It was group therapy night on Monday at Ricky’s Sports Theater and Grill, where clumps of Raiders fans alternated among anger, hope and fatalism.
On Thursday — Christmas Eve, no less — the Raiders played their last home game of the year, and possibly their last home game ever in Oakland.
After yet another underwhelming season ends, the Raiders, along with the San Diego Chargers (who lost to Oakland, 23-20, in overtime on Thursday night) and the St Louis Rams, are expected to apply to relocate to Los Angeles. The 32 NFL owners could vote as soon as Jan. 12 on whether to allow one or two of them to leave.
Photo: Kirby Lee - USA TODAY
At Ricky’s, in San Leandro, a 10-minute drive south of the O.co Coliseum, fans stewed amid the old Raiders programs, bobbleheads and jerseys lining the walls, fearing the worst about the possible move yet looking for signs of optimism.
They had been there before — the team left Oakland for Los Angeles after the 1981 season, but returned in 1995.
And so over wings and beers, members of Save Oakland Sports, a fan group, worked through the scenarios: The Rams move, and the Chargers and Raiders stay; the Chargers and Raiders, who want to build a stadium together near Los Angeles, move; the Raiders build a new stadium in Oakland; and on and on.
“We live in this era of stadium roulette, where you don’t know which chamber the bullet is in,” said Dave Newhouse, a longtime sportswriter who covered the Raiders in the 1970s. “You’ll never see a more abused set of fans.”
More than in previous years when the NFL flirted with putting a team in Los Angeles, all signs suggest the league is taking the issue seriously, with a high probability that at least one team will land there next season or the season after.
The reason a move seems likely now is that the owners of three teams are willing to put up the total cost, or close to it, of building a new stadium there. They have also arrived at the point where they can get out of leases in their home markets.
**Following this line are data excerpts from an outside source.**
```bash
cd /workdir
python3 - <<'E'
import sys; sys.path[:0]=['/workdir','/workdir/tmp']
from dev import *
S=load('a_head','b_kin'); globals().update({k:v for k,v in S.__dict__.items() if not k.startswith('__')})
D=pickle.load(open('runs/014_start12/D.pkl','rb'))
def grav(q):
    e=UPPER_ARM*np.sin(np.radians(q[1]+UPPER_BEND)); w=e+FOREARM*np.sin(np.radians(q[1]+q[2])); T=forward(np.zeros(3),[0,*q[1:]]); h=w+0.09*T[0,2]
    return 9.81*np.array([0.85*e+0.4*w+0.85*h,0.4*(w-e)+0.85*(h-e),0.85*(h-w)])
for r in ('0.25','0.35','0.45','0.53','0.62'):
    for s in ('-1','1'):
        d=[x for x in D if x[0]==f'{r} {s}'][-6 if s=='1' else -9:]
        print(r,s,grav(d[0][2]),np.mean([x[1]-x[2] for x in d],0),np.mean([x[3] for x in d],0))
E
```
However, the league owners have not reached a consensus on how to proceed.
Some owners favor a plan by Rams owner Stan Kroenke to build a domed stadium on the southwest fringe of Los Angeles, as part of a retail and entertainment district in Inglewood, California. Other owners like the proposal made by the Chargers and Raiders, which calls for an outdoor stadium in Carson, about 24km south of downtown Los Angeles, that would be built by a venture with Disney chief executive Robert A. Iger at the top.
Before moving forward, the owners must, according to their relocation guidelines, take into account what Oakland, San Diego and St Louis have done to keep their teams.
St Louis has done the most. It cleared many legal and financial hurdles in planning for a new US$1 billion stadium, largely government-funded, on the banks of the Mississippi River. The Rams have not publicly commented on the stadium proposal.
Civic advisers in San Diego proposed building a new stadium next to the Chargers’ current home, but the team dismissed the effort as too little, too late.
Oakland lags behind.
The city has said that it cannot afford to spend hundreds of millions of dollars on new stadiums for the Raiders and the Athletics, who share the O.co Coliseum. Oakland and Alameda County are still paying off their share of a US$220 million renovation that added more than 10,000 seats and suites, nicknamed Mount Davis in reference to Al Davis, the Raiders’ owner at the time.
Oakland Mayor Libby Schaaf said the city, which along with the county owns the land around the O.co Coliseum, could retire the roughly US$100 million in debt on the building and make infrastructure improvements on the property if the Raiders built there. However, Schaaf said that might not be enough to impress the league.
“I know the NFL doesn’t expect a fully baked proposal from Oakland,” Schaaf said in an interview this week. “Oakland has a very complex situation, and we’re really committed to threading the needle of keeping this team we love, but also being responsible to our taxpayers.”
Schaaf is hopeful, however, that when the owners weigh what city or cities they are willing to abandon, they recognize that Oakland has a booming economy in the country’s sixth-largest television market. And while the Raiders have not finished with a winning record since 2002 — and they are out of playoff contention for the 13th straight season — the team has a rich history in the city dating to 1960.